Für Eva-Maria Höckmayrs Inszenierung von Schwester Angelica baut Richter auf der Spielfläche noch eine weitere Ebene ein. Die Spielfläche wird durch eine große Fensterfront mit quadratischen Fensterscheiben geteilt und zeigt hinter dieser Wand das bürgerliche Leben, dem Angelica nach ihrem "Sündenfall" entrissen worden ist. Zu Beginn sieht man dort die Fürstin (Dalia Schaechter) mit Angelicas jüngerer Schwester und deren designiertem Bräutigam speisen. Anfangs befindet sich Angelica ebenfalls hinter dieser Wand.
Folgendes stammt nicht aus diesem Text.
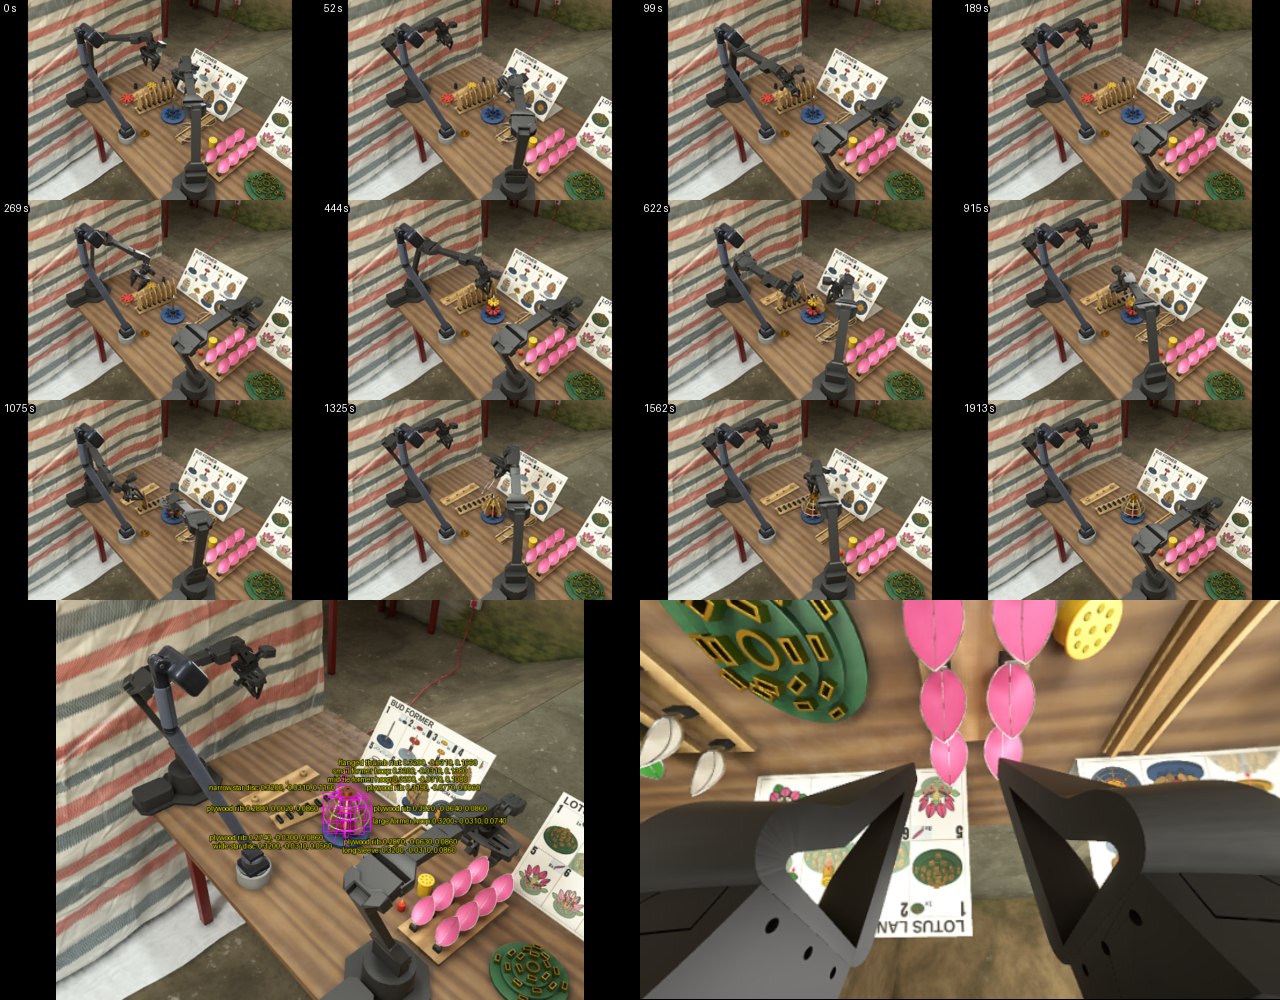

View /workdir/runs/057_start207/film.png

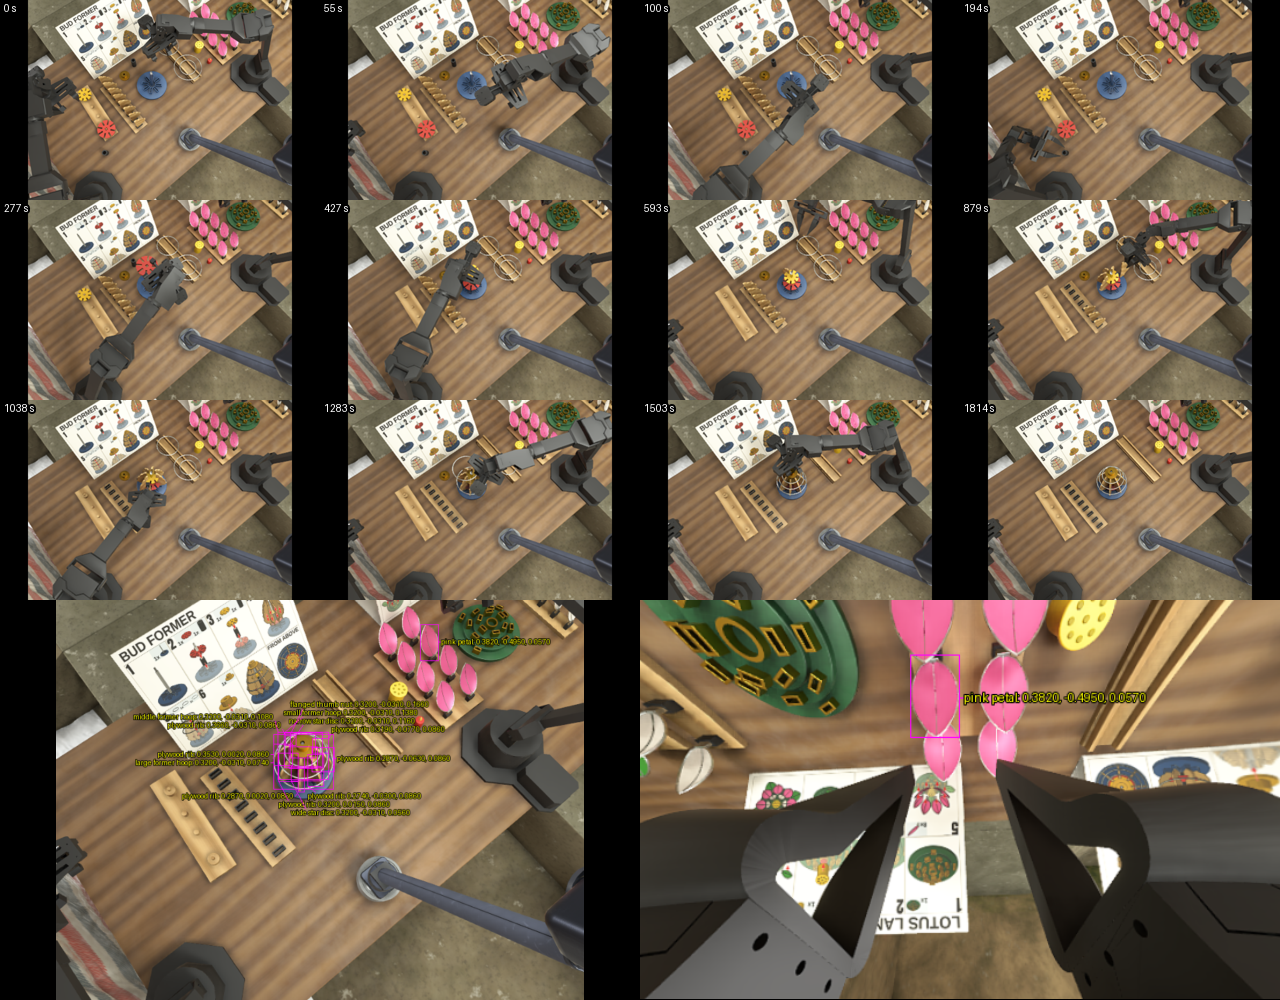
Der Bräutigam bietet ihr sogar Essen an, aber schließlich flieht sie durch eine Tür und landet im Kloster, das sich durch einen großen Glaskasten auf der rechten Bühnenseite auszeichnet, in dem die Äbtissin später in prunkvollem Marienkostüm Platz nehmen wird. Höckmayrs Inszenierung setzt dabei vor allem auf Farbsymbolik. So kleidet sie einen Teil der Nonnen in leuchtend rote Gewänder. Zunächst befinden sich diese roten Nonnen nur im unteren Teil der Bühne, was sie wie gefallene Sünder in einem Verlies wirken lässt. Doch dieser Ansatz wird nicht durchgehalten. Im weiteren Verlauf bewegen sich diese roten Nonnen auf allen Ebenen. Lässt sich die Sünde also nicht einfach wegsperren? Wieso manche Nonnen ohne Kopfbedeckung auftreten, wirft weitere Fragen auf. Bei Angelica ist es noch einigermaßen nachvollziehbar, da sie in ihrem schwarzen Kleid mit dem weißen Kragen trotz aller Anstrengungen nicht in den Orden passt. Vielleicht will Höckmayr auch bei den anderen Nonnen individuelle Leidensgeschichten erzählen, aber das gibt die Kürze des Stückes nicht her, so dass viele Ideen einfach unverständlich bleiben.

 

 Ein Aspekt, den Höckmayr schon beinahe mit dem Holzhammer betont, ist Angelicas Beziehung zur Jungfrau Maria, die als einzige ohne Schuld ein uneheliches Kind empfangen durfte. So ist es zunächst die Äbtissin, Angelicas Vorgesetzte, die als Maria in dem Glaskasten Platz nimmt und ein Kind in weißem Gewand, das sich später als Angelicas toter Sohn entpuppt, in den Armen wiegt. Nachdem die Fürstin mit der Mitteilung über den Tod des Kindes Angelicas Lebenskraft gebrochen hat, legt die Äbtissin das glänzende Marien-Gewand ab und trägt das gleiche türkisfarbene Kleid wie die Tante. Hat also auch die Jungfrau Maria Angelica nun im Stich gelassen? In Angelicas Todesszene taucht ein älteres Ehepaar auf, das wahrscheinlich Angelicas verstorbene Eltern darstellen soll, die ihre Tochter nun nach dem Leben aufnehmen wollen. Auch das Kind tritt wieder auf und streckt die Arme nach der Mutter aus. Doch einer tatsächlichen Wiedervereinigung verweigert sich Höckmayr und lässt Angelica allein sterben. Höckmayrs Regie wird vom Publikum geteilt aufgenommen. Zustimmung und Missbilligung halten sich einigermaßen die Waage. Keine Kritik gibt es erneut an der musikalischen Umsetzung. Jacquelyn Wagner stattet die Titelpartie mit warmem Sopran aus und setzt die Zerbrechlichkeit dieser jungen Frau auch darstellerisch glaubhaft um. Dalia Schaechter lässt als Fürstin mit ihrer Kälte den Zuschauern das Blut in den Adern gefrieren. Romina Boscolo überzeugt als Äbtissin mit einem wohl-timbrierten Mezzo. Auch die anderen Sängerinnen und die Damen des Chors überzeugen in den kleineren Partien. Höhepunkt in diesem Teil ist gewiss das Gürzenich Orchester Köln unter der Leitung von Will Humburg, das den melodramatischen Tonfall des Stückes genau trifft und die Aussage des Stückes auch ganz ohne Regie allein aus der Musik heraus hätte tragen können.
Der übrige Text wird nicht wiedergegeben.